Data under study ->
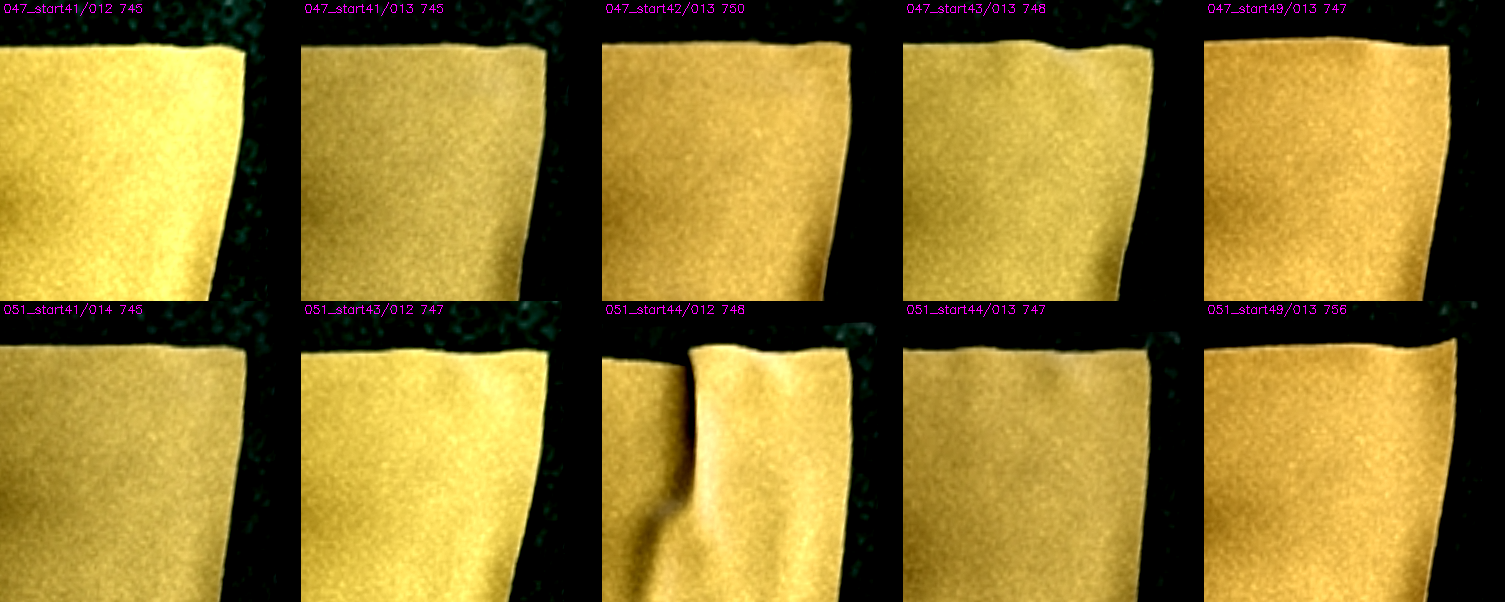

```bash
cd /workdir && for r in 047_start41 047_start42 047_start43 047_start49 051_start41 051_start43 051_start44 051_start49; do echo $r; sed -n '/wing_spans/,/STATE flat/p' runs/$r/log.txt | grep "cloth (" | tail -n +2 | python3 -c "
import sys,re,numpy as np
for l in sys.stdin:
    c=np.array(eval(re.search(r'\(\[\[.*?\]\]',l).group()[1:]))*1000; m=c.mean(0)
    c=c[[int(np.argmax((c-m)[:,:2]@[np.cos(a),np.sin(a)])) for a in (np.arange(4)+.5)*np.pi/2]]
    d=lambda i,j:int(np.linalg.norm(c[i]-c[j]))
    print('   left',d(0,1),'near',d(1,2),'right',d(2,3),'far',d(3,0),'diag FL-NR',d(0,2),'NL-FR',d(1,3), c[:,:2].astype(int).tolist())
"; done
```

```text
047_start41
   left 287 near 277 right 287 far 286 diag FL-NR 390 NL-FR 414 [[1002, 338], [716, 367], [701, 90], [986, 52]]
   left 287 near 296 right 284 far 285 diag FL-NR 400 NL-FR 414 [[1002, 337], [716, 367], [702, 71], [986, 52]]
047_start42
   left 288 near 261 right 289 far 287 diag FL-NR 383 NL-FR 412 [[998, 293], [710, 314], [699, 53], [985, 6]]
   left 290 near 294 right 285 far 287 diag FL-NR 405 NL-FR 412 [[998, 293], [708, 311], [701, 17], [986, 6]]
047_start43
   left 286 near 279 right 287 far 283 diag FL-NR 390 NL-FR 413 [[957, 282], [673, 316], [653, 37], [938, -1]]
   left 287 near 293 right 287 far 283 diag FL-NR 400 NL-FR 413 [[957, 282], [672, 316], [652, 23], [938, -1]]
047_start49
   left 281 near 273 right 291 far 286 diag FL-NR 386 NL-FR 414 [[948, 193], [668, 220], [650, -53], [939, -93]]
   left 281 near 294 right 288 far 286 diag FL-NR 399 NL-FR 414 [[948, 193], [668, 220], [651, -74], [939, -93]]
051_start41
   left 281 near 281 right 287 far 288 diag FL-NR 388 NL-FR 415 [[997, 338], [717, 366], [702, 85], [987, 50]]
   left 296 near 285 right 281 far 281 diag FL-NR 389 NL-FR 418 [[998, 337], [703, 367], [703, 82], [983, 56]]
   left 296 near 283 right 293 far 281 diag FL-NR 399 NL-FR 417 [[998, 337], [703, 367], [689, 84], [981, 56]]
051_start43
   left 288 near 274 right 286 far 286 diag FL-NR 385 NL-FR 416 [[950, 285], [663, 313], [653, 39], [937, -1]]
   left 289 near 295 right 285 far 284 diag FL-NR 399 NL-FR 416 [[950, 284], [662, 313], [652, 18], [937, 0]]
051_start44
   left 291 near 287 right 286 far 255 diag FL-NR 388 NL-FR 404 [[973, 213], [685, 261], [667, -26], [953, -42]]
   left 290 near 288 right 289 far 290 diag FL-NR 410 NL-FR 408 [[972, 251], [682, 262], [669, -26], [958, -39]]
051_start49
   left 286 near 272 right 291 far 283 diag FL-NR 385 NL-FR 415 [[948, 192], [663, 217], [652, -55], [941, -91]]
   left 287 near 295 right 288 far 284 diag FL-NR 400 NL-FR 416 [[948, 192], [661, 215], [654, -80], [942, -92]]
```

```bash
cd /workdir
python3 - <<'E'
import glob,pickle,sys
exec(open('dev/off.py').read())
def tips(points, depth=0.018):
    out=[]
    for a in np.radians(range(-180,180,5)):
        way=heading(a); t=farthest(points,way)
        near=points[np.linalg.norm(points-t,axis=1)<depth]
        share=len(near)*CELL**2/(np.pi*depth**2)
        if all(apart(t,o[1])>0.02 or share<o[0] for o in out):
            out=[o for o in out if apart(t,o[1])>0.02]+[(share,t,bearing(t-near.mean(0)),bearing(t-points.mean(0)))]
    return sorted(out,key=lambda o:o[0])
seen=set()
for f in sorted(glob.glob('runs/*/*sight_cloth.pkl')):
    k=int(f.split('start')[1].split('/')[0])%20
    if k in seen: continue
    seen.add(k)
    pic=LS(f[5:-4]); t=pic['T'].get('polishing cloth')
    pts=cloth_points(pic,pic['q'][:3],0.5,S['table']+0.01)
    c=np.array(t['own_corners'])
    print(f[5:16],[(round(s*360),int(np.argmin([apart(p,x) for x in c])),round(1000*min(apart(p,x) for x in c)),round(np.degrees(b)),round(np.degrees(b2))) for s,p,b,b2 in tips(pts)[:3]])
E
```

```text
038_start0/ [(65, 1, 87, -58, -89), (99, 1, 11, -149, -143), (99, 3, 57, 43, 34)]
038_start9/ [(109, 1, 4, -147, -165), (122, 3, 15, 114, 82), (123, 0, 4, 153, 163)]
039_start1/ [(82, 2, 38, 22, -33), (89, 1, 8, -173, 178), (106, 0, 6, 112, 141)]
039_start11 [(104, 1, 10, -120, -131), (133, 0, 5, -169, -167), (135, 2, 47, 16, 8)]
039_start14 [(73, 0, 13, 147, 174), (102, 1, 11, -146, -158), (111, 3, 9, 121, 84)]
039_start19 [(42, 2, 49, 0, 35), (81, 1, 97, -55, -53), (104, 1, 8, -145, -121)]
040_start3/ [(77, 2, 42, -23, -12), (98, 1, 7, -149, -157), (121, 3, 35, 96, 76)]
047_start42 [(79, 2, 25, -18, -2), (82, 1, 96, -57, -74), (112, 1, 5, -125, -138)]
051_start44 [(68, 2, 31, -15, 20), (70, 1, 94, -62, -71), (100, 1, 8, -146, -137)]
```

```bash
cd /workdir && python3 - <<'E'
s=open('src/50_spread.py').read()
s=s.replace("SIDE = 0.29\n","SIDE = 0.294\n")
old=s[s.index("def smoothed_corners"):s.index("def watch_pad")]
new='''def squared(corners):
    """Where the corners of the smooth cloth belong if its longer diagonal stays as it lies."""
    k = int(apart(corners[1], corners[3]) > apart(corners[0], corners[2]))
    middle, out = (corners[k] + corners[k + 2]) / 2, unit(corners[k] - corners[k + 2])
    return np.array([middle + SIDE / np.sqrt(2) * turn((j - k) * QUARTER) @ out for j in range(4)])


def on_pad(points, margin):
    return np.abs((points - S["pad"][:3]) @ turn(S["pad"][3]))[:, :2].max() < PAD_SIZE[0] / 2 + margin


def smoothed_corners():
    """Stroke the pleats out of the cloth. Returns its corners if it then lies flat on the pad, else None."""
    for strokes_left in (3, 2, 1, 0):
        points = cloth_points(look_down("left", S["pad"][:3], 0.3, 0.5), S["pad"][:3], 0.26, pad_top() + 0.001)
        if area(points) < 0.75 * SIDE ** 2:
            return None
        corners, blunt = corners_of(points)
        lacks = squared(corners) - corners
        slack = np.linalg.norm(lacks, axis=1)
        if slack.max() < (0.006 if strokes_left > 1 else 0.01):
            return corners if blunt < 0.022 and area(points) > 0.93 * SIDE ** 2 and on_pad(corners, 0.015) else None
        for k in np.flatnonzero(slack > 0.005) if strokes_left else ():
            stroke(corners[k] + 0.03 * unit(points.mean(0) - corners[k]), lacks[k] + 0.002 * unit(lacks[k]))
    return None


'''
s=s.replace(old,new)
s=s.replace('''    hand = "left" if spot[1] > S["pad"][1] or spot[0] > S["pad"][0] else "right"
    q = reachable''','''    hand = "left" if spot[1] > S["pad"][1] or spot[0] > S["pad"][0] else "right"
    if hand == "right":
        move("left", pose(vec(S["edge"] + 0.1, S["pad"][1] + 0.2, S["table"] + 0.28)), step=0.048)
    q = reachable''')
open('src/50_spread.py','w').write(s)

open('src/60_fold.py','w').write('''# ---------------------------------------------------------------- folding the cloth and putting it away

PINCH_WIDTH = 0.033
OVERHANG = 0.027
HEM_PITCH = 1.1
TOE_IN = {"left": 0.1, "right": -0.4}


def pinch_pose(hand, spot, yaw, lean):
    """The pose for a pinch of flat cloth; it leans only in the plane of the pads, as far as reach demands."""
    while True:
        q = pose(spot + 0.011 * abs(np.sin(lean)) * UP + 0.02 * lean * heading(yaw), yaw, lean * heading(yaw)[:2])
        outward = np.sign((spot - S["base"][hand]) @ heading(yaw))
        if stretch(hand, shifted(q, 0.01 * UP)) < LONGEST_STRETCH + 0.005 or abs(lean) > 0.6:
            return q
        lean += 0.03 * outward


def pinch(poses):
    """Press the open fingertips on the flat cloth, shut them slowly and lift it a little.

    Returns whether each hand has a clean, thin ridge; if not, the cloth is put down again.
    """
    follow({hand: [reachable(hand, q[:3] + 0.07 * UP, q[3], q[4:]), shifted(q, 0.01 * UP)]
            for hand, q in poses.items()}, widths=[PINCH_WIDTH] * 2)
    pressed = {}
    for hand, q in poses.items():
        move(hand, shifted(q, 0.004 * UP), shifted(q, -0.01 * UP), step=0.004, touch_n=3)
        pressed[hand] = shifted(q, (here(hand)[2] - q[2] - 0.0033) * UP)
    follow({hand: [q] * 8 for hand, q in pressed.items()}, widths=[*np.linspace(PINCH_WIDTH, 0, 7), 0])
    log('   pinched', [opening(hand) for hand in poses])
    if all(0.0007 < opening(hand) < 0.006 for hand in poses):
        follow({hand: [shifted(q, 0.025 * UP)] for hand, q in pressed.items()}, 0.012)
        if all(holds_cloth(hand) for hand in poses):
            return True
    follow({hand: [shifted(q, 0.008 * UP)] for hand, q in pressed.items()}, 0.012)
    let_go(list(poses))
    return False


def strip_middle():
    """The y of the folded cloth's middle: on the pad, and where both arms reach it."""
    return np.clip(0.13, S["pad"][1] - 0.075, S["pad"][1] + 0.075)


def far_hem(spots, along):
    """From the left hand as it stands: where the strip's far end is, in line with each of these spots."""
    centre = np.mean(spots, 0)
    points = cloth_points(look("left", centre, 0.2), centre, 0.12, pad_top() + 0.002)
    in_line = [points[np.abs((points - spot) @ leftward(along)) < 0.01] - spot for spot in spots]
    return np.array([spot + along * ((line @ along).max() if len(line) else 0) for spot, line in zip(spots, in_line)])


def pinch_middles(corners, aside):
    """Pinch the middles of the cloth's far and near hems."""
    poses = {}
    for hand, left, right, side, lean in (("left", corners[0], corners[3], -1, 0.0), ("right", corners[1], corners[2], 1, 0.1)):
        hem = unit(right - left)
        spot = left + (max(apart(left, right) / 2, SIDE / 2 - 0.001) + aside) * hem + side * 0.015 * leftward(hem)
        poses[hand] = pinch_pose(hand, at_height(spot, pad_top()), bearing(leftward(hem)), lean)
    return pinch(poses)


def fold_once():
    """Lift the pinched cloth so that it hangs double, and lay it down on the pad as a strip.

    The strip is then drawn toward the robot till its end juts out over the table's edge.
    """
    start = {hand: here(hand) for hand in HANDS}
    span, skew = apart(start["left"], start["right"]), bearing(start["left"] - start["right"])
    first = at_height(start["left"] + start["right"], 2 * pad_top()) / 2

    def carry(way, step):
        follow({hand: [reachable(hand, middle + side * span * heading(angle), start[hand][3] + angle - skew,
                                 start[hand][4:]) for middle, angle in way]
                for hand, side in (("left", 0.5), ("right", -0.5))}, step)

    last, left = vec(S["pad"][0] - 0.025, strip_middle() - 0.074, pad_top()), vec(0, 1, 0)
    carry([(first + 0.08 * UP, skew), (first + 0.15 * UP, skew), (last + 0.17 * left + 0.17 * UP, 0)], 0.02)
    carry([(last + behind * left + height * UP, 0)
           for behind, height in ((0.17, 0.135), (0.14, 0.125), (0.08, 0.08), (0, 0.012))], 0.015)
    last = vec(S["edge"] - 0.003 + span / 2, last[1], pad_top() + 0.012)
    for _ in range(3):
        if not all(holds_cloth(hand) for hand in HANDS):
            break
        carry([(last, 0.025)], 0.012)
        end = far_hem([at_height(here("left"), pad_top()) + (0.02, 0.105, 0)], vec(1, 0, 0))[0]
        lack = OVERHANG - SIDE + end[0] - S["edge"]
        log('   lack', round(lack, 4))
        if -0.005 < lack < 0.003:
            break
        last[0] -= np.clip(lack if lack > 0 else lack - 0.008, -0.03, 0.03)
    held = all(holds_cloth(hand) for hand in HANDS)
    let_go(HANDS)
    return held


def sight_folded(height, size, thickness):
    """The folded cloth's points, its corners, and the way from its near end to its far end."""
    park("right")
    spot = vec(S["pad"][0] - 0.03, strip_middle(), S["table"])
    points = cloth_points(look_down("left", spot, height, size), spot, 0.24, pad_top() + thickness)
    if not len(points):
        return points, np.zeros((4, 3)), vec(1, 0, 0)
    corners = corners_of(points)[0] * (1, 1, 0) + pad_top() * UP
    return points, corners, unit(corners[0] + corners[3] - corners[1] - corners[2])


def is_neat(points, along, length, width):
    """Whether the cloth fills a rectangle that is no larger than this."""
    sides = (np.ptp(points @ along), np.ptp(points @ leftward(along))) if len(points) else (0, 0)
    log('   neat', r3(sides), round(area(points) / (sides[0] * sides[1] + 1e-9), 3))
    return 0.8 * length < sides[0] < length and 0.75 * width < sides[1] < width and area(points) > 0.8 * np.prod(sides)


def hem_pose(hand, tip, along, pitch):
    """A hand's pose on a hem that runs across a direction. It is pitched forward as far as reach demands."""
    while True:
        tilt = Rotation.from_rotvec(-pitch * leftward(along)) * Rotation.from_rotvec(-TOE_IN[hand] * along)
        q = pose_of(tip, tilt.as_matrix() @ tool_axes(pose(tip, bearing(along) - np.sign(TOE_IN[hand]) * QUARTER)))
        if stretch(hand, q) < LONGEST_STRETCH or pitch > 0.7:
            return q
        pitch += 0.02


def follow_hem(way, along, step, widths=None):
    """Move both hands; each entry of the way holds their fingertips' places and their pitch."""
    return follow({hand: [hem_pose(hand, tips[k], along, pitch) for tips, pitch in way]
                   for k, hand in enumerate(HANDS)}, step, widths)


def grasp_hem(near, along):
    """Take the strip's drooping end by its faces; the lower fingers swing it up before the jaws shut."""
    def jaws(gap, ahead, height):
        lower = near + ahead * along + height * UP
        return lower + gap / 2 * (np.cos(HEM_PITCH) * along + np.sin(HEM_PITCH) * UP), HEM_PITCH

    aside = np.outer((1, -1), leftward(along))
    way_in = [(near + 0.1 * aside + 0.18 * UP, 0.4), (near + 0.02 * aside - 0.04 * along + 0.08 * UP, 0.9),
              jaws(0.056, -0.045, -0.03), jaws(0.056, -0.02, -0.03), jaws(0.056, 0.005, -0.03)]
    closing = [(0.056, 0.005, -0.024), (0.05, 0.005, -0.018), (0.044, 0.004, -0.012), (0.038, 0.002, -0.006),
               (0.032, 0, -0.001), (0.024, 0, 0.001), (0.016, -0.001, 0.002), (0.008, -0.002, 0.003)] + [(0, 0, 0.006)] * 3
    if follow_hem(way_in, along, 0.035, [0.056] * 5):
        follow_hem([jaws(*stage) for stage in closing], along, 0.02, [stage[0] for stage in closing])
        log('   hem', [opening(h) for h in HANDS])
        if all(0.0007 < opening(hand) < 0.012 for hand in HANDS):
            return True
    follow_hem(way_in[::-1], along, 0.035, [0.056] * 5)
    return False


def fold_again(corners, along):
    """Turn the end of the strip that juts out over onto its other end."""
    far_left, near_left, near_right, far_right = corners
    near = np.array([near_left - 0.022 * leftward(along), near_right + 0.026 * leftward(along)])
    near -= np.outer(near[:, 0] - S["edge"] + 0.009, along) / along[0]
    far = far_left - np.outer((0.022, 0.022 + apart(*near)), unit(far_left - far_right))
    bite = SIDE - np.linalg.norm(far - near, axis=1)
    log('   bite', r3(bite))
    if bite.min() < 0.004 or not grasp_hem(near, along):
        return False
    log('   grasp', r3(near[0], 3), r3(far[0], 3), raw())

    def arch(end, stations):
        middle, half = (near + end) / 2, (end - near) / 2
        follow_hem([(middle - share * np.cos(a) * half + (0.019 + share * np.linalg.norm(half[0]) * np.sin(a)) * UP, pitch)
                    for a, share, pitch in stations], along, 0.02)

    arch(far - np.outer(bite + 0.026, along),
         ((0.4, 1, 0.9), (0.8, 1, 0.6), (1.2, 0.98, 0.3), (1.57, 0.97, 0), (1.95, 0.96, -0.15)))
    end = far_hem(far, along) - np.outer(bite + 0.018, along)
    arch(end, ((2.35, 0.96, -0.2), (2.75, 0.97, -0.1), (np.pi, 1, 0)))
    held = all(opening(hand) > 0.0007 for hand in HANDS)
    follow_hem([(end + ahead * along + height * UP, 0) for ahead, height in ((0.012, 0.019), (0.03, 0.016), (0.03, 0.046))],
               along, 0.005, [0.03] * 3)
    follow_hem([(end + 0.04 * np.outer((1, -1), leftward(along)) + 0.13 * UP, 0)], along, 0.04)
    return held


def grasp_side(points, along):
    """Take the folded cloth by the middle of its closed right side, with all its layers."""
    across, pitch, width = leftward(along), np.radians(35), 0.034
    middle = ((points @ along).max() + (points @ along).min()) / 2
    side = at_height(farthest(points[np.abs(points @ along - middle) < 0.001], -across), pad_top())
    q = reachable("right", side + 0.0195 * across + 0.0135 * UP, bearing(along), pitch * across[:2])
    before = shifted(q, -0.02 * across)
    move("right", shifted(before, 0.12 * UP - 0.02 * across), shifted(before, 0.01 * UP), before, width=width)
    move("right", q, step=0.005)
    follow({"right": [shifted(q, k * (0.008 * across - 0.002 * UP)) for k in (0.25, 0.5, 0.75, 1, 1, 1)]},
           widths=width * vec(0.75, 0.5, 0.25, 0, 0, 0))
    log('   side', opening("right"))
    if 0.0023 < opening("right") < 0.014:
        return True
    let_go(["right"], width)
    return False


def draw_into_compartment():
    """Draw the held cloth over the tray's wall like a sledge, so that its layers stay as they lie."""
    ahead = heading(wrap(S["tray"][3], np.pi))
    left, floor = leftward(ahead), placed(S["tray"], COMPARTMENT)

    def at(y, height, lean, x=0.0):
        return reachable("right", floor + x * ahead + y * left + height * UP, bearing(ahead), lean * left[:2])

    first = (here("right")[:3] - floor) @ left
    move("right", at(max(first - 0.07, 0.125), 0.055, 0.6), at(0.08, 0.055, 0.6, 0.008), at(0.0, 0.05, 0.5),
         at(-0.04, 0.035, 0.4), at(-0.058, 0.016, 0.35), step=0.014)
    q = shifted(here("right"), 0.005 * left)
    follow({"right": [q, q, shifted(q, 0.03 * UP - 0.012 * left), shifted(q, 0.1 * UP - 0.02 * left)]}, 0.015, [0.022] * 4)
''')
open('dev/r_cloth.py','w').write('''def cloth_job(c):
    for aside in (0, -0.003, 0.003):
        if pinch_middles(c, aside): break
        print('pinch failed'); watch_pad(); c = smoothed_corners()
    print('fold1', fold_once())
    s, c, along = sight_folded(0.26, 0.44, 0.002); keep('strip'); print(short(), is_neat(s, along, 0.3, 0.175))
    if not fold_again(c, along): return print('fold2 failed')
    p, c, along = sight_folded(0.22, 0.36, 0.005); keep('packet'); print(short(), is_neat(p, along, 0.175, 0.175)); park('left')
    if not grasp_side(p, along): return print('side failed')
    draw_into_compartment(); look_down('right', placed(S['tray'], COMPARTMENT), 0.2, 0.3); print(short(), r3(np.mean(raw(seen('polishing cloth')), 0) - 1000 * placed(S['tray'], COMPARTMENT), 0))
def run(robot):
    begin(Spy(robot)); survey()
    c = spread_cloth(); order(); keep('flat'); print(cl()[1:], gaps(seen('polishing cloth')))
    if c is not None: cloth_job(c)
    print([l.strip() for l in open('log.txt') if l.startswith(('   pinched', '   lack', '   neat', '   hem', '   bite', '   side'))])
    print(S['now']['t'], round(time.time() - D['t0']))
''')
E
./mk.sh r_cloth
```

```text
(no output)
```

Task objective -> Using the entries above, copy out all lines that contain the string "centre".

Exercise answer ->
    centre = np.mean(spots, 0)
    points = cloth_points(look("left", centre, 0.2), centre, 0.12, pad_top() + 0.002)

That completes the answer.